Bappenas terus melakukan komunikasi dengan pihak Mahakamah Agung meskipun belum secara resmi. Meski belum ada kesepakatan soal konsep pembentukan kamar khusus pertanahan, setidaknya wacana tersebut perlu dijaga. Menurut Uke, pihaknya masih melakukan diskusi formal dengan direktorat peraturan perundangan dan direktorat hukum Bappenas.

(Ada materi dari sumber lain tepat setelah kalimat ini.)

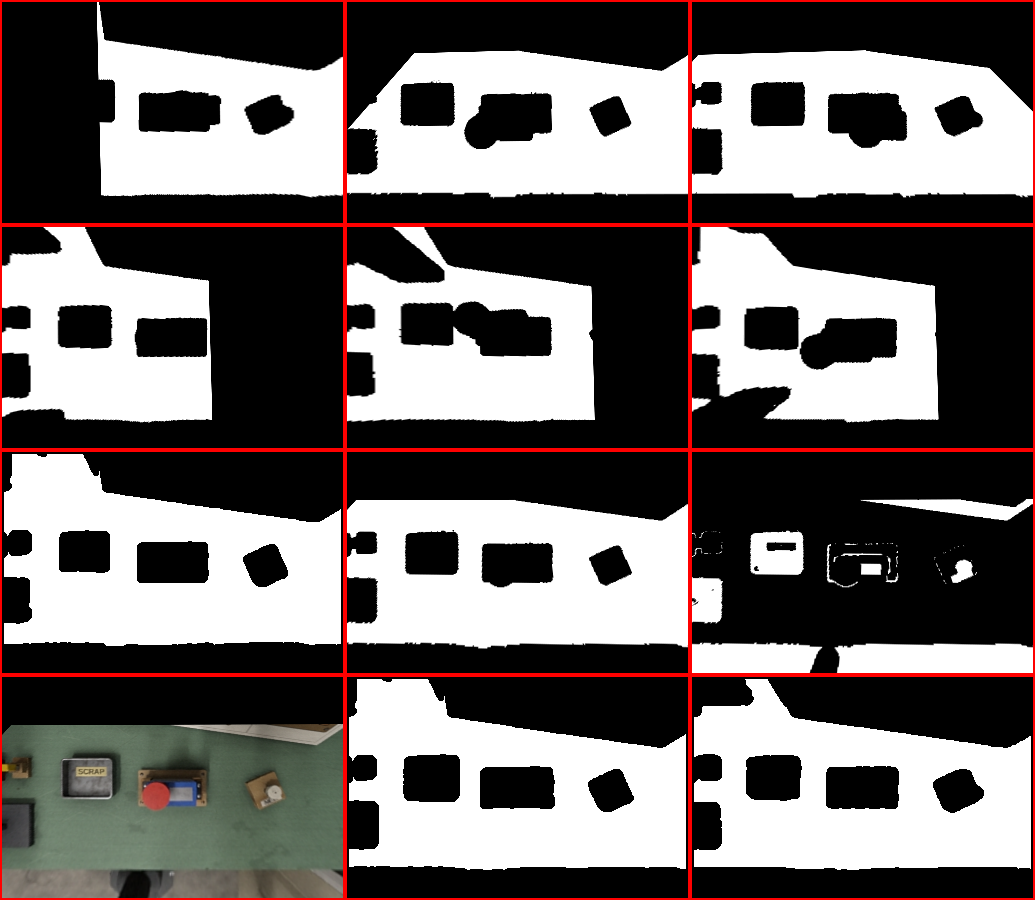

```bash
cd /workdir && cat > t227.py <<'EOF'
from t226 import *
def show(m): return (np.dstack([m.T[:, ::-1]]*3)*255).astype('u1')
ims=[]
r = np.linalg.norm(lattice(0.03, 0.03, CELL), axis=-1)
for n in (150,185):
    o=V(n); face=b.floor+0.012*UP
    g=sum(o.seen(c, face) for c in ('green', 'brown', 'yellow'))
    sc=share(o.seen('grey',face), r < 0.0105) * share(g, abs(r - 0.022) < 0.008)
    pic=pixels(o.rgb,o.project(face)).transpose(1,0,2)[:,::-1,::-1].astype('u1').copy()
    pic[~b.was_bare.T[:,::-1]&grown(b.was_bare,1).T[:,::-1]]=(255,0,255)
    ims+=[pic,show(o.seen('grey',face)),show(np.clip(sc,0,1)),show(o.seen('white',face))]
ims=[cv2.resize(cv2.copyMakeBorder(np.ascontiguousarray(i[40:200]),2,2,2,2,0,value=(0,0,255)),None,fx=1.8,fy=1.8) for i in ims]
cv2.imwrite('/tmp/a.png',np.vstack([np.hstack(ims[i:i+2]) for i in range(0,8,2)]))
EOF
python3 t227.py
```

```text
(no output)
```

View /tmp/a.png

Langkah pembentukan kamar khusus pertanahan menjadi terobosan membenahi persoalan hukum sengketa pertanahan. Lagi pula, sambung Uke, penanganan kasus sengketa lahan di Mahkamah Agung sedemikian banyak. “Wacana ini kita jaga semoga bisa direalisasikan dan kita perlu diskusi banyak dengan teman Mahkamah Agung. Mudah-mudahan bisa terwujud (kamar khusus pertanahan, red),” katanya.

Pendiri Konsorsium Pembaharuan Agraria (KPA), Gunawan Winardi, menuturkan pembentukan kamar khusus pertanahan bukan menjadi gagasan terbaru. Pasalnya, pernah terbentuk pengadilan land reform yang tugasnya untuk mengetahui kebenaran kepemilikan atas lahan.

“Itu untuk mengatasi kalau ada konflik (lahan, red). Yang bener yang mana sih lahan ini,” ujarnya.

Menurutnya, ide pembentukan kamar khusus pertanahan bukan menjadi jalan keluar untuk mengatasi ribuan kasus sengketa lahan. Ia berpendapat, dengan pembentukan kamar khusus pertanahan belum tentu dapat menangani kasus pertanahan yang banyak jumlahnya.

“Jadi tidak bisa. Lagian bisa mengadili berapa sih proses pengadilan, ini ribuan kasus begini,” pungkasnya.